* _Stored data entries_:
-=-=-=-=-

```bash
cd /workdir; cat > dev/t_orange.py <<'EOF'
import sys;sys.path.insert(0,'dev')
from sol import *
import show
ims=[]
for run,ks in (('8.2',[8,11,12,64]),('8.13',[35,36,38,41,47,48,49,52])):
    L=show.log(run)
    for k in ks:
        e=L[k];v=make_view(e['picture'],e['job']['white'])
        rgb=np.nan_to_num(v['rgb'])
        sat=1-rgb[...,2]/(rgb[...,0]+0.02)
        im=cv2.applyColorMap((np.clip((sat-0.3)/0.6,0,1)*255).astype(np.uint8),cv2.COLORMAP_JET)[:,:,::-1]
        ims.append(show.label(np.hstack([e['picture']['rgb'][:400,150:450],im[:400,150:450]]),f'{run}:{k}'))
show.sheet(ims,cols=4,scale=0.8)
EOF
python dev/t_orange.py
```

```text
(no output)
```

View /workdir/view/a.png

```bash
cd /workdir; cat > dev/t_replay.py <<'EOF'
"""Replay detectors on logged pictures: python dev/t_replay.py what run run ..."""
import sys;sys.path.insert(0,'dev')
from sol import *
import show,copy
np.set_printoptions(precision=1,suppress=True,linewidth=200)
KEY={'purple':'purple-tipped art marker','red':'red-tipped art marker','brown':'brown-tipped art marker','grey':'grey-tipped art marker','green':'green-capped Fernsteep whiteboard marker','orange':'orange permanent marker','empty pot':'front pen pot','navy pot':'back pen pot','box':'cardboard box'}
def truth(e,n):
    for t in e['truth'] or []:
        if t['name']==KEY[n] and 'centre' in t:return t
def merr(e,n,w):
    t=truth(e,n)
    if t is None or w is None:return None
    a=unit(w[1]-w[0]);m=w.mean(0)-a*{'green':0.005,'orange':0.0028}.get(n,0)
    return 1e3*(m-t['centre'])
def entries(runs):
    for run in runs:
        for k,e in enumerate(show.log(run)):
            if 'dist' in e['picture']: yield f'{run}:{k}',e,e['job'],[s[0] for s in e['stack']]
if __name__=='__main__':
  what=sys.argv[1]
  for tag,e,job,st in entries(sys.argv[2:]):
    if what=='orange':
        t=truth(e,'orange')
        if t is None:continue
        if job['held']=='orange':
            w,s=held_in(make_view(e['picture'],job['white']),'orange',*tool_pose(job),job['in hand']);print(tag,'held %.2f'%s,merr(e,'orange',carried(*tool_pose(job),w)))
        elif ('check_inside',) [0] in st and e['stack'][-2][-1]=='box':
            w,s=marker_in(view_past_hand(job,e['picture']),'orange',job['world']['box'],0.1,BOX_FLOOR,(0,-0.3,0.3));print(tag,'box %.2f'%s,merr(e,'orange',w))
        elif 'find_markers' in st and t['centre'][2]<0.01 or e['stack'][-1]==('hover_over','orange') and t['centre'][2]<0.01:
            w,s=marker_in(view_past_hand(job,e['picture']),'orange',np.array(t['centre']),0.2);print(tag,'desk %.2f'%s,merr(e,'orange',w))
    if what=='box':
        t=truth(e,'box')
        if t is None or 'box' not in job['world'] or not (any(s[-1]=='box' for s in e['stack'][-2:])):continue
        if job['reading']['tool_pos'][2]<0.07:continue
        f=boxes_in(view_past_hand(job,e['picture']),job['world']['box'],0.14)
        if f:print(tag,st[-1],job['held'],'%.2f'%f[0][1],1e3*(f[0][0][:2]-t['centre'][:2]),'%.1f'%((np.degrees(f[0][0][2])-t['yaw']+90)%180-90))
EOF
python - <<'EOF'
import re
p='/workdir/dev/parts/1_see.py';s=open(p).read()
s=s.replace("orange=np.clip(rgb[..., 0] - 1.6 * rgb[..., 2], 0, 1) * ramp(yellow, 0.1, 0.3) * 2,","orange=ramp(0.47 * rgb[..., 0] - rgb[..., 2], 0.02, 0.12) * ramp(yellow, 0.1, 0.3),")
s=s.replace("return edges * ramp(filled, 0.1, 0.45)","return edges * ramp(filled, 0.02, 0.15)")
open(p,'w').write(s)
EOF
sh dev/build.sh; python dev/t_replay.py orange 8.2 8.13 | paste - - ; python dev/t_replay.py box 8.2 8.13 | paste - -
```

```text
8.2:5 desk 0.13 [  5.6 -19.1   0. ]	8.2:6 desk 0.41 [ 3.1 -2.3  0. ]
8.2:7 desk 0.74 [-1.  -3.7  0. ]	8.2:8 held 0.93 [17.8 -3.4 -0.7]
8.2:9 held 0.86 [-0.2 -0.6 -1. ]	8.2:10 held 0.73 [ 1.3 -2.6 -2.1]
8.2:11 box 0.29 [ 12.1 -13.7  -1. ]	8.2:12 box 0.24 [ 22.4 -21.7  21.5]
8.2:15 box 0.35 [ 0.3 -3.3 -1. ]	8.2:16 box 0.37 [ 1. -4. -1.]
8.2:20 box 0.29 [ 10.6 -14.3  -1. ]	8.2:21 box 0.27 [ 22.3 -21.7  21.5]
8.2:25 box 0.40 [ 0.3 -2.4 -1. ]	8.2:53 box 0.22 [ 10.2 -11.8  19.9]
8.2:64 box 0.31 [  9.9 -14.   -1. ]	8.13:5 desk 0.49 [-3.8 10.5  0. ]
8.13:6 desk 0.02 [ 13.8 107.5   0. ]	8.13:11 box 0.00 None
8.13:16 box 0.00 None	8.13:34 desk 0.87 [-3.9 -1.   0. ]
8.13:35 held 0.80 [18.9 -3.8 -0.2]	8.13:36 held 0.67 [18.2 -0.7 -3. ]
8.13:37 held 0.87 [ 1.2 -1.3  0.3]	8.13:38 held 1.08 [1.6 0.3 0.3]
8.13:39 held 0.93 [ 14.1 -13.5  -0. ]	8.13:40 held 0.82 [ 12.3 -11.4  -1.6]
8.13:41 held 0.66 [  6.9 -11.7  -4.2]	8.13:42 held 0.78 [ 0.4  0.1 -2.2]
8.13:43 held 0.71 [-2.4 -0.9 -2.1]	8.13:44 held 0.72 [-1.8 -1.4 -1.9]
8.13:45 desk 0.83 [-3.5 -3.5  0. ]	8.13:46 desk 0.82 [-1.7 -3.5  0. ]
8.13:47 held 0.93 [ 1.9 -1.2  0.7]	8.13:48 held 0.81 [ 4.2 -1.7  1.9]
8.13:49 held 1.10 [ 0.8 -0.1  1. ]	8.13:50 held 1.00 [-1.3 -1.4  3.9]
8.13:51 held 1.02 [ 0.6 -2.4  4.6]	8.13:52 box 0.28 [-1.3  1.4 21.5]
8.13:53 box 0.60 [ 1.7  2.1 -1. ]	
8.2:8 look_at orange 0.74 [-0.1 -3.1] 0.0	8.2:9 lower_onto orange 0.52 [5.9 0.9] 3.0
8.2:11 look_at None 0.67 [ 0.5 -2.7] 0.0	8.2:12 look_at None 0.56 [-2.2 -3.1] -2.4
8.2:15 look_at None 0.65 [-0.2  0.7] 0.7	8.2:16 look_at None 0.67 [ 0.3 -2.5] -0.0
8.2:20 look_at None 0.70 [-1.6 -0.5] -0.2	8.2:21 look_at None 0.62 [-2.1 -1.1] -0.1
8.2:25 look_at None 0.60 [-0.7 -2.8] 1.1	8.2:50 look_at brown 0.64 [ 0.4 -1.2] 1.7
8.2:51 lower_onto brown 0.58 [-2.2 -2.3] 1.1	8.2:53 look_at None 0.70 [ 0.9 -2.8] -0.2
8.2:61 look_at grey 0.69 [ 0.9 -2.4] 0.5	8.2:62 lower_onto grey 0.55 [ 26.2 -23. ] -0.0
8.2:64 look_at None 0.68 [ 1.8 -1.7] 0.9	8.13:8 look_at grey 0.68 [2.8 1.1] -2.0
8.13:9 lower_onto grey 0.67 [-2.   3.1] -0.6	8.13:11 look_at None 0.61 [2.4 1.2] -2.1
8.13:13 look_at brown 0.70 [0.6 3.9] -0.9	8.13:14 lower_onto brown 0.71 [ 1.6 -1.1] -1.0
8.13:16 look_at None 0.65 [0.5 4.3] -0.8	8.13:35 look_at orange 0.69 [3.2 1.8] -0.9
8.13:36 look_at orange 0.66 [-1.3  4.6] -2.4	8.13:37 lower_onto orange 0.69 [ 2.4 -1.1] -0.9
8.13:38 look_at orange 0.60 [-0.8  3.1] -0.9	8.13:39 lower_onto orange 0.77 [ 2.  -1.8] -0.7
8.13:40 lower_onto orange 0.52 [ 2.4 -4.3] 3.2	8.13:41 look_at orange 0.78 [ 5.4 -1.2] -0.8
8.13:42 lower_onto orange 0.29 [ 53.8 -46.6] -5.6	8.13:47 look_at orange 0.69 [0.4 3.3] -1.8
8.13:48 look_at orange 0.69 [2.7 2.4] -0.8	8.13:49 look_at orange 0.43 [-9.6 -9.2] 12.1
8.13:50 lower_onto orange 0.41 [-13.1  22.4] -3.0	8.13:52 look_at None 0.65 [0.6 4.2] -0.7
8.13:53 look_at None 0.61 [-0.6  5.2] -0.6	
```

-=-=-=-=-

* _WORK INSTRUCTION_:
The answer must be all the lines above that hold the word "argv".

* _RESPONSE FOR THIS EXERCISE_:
  what=sys.argv[1]
  for tag,e,job,st in entries(sys.argv[2:]):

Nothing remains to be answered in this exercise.